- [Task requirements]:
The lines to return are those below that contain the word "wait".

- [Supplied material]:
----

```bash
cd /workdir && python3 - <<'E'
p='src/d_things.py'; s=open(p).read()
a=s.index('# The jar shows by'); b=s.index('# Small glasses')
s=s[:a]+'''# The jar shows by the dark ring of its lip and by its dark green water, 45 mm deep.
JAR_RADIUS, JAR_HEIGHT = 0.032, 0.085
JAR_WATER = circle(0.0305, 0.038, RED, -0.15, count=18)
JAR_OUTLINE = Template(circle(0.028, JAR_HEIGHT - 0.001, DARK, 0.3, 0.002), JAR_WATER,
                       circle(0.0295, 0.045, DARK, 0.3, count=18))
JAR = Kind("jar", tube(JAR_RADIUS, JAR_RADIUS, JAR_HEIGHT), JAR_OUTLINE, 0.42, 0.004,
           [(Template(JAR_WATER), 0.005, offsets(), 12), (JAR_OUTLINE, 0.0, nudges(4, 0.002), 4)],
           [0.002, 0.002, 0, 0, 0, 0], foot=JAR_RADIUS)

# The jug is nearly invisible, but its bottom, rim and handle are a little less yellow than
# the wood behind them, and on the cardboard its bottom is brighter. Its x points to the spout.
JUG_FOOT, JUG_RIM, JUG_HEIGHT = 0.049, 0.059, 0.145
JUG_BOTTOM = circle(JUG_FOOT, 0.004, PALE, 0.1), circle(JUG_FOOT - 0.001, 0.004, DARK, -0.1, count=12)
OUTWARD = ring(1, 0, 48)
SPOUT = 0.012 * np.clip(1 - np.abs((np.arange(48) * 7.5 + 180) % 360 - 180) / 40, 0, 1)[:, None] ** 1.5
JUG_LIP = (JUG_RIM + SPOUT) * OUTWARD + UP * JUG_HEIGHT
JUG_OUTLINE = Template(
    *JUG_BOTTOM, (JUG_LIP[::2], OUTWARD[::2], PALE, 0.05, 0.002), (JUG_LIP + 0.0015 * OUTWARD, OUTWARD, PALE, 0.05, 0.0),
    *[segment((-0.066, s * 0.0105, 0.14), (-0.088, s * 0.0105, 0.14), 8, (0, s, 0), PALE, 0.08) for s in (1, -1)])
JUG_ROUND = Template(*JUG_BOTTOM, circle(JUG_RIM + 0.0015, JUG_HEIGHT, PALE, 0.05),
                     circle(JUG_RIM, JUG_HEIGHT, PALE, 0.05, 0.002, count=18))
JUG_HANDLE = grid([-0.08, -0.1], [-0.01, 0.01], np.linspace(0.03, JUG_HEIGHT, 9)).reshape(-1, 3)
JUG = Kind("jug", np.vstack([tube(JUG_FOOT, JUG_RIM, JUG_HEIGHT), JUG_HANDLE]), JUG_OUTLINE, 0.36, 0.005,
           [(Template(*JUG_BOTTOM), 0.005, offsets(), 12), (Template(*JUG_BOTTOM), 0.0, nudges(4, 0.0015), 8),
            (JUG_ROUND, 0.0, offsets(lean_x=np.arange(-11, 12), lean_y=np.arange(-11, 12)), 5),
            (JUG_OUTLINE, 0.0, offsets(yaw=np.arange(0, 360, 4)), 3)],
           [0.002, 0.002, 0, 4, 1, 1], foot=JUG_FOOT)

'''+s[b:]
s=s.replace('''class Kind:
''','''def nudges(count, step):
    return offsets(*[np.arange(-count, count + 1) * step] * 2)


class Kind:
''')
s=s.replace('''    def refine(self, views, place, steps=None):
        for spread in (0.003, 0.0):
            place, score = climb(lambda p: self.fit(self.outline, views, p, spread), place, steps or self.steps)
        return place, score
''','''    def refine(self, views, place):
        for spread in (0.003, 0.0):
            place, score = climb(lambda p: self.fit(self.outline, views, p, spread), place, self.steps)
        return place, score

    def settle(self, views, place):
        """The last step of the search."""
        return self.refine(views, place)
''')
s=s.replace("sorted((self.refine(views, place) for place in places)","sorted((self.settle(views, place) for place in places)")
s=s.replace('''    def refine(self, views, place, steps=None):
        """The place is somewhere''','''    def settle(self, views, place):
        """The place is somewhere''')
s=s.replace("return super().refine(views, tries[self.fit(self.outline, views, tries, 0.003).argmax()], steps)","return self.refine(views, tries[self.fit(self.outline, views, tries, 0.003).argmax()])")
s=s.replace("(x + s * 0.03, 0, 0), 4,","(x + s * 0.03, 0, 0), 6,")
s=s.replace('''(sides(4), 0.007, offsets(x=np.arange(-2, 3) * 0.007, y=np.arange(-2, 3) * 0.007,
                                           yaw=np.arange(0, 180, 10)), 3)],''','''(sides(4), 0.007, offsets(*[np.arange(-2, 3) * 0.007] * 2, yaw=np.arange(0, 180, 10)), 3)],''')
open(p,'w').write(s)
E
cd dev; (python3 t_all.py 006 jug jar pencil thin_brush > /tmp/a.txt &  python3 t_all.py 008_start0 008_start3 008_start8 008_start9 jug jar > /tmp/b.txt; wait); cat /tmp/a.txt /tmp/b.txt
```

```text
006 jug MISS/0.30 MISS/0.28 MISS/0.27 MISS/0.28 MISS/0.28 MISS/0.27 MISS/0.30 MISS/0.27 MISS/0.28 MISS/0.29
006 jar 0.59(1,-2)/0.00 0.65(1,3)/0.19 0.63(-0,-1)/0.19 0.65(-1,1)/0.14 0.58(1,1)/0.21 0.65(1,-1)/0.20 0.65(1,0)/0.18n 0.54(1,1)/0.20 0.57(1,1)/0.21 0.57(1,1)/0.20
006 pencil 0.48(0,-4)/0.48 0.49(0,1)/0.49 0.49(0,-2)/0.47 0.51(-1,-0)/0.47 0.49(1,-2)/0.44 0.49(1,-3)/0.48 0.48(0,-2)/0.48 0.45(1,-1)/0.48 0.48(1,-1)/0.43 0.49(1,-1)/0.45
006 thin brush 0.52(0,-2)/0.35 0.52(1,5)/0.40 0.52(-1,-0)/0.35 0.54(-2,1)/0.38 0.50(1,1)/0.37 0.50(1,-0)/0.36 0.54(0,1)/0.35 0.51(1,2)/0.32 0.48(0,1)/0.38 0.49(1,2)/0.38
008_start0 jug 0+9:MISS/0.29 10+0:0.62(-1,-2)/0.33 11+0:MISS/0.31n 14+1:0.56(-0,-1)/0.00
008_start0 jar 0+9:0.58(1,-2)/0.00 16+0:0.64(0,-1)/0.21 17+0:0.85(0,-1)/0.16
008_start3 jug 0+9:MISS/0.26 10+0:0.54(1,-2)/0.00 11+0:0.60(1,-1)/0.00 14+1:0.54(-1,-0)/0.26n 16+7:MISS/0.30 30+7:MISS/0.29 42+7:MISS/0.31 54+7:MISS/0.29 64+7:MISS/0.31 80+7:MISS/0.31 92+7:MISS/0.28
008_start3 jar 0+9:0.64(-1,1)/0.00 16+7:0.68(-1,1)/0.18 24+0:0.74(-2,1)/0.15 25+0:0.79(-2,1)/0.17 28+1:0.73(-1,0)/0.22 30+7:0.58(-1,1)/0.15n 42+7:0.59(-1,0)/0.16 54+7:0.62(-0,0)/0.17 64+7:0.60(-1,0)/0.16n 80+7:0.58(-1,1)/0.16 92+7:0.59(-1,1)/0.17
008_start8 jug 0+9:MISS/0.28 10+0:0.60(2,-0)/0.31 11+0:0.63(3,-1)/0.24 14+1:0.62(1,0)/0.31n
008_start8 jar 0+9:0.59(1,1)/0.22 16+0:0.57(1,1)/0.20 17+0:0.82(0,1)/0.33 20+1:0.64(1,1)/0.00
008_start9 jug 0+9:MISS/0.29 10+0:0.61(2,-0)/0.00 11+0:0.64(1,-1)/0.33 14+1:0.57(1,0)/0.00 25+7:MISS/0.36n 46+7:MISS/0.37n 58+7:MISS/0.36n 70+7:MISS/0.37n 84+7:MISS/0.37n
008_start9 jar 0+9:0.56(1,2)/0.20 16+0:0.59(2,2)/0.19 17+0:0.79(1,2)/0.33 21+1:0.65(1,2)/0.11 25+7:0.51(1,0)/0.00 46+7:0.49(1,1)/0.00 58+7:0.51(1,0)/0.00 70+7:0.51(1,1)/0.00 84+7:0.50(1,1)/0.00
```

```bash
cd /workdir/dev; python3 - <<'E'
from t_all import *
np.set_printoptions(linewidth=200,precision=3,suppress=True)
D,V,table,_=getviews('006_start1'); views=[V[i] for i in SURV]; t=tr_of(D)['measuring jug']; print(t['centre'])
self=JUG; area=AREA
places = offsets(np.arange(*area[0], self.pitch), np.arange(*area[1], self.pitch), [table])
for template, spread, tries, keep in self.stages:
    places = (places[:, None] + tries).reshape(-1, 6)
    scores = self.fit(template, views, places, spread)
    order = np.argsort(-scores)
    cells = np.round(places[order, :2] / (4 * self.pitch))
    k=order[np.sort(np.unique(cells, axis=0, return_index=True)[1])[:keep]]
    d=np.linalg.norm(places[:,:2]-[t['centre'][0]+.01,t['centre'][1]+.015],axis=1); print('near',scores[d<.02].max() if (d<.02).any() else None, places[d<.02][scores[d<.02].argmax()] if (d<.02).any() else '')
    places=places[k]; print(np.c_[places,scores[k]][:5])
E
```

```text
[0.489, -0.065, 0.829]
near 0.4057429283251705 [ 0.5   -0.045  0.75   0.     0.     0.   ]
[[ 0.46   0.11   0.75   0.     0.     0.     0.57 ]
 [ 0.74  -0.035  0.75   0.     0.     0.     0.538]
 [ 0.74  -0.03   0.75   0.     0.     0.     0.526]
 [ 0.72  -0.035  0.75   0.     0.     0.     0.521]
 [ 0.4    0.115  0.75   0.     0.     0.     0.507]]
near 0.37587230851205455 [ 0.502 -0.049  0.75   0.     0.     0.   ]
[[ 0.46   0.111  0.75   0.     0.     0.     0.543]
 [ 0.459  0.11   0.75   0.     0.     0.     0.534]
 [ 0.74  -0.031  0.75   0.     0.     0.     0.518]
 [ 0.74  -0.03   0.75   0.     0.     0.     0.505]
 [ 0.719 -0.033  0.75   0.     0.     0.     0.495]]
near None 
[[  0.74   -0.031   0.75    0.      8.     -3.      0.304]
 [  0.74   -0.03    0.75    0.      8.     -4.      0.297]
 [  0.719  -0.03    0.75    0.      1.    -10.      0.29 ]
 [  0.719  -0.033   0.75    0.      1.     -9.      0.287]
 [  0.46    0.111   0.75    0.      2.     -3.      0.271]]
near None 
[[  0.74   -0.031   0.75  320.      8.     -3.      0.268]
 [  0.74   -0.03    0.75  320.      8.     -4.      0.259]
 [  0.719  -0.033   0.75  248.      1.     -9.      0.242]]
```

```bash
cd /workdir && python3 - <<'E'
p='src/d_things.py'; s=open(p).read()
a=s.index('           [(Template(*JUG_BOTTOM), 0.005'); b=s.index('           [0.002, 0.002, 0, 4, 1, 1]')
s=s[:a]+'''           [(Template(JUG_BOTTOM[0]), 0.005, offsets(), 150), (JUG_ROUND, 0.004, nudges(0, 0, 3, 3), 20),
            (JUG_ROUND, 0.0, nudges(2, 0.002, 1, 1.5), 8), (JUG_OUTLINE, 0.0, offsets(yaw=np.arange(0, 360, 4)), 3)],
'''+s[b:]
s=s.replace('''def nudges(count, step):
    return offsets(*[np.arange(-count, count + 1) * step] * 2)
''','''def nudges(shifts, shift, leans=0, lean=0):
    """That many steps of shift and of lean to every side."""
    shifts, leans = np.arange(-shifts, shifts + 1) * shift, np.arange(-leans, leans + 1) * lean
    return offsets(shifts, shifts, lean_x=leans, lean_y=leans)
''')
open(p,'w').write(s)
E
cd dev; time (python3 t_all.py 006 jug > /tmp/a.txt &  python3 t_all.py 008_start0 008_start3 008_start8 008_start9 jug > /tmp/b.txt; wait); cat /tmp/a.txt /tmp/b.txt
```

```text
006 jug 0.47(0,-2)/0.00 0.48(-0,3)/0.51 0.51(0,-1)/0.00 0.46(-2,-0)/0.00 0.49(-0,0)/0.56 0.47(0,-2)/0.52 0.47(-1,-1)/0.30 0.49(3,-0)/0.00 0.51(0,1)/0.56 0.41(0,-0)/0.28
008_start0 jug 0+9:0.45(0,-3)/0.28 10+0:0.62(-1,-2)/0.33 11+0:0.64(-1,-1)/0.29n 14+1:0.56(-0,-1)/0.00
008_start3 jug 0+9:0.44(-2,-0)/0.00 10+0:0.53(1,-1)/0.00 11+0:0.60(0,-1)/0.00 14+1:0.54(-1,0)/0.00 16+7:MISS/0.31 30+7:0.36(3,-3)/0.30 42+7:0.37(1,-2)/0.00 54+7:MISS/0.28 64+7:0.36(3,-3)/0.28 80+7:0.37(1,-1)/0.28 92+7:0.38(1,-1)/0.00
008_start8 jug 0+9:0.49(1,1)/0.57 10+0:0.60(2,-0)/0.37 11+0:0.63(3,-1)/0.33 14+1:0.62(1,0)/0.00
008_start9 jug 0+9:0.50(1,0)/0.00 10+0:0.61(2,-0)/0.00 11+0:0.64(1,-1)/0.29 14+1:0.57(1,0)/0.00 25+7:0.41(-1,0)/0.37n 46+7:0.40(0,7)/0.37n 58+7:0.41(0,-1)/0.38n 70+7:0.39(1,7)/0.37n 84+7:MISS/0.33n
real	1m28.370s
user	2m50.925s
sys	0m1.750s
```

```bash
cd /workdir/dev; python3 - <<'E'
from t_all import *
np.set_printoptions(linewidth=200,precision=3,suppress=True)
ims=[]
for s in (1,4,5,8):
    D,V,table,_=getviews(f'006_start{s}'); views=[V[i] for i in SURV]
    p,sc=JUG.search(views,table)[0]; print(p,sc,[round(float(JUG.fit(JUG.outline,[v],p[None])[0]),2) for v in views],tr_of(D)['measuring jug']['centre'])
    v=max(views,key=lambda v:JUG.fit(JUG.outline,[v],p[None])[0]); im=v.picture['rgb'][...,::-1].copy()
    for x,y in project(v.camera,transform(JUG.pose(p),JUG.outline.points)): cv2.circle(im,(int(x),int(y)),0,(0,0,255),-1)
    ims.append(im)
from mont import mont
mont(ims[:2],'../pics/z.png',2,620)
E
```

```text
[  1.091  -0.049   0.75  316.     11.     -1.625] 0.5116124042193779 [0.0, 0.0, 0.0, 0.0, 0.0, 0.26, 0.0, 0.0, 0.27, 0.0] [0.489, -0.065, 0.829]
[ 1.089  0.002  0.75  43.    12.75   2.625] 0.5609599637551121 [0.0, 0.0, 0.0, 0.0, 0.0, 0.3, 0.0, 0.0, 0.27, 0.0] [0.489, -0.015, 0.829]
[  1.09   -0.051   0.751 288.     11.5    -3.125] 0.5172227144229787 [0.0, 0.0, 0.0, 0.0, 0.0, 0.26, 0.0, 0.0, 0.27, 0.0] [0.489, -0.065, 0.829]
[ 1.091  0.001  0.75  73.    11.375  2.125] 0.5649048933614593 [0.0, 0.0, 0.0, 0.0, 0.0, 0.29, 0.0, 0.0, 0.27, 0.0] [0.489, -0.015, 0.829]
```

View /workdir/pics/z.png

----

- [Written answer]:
cd dev; (python3 t_all.py 006 jug jar pencil thin_brush > /tmp/a.txt &  python3 t_all.py 008_start0 008_start3 008_start8 008_start9 jug jar > /tmp/b.txt; wait); cat /tmp/a.txt /tmp/b.txt
cd dev; time (python3 t_all.py 006 jug > /tmp/a.txt &  python3 t_all.py 008_start0 008_start3 008_start8 008_start9 jug > /tmp/b.txt; wait); cat /tmp/a.txt /tmp/b.txt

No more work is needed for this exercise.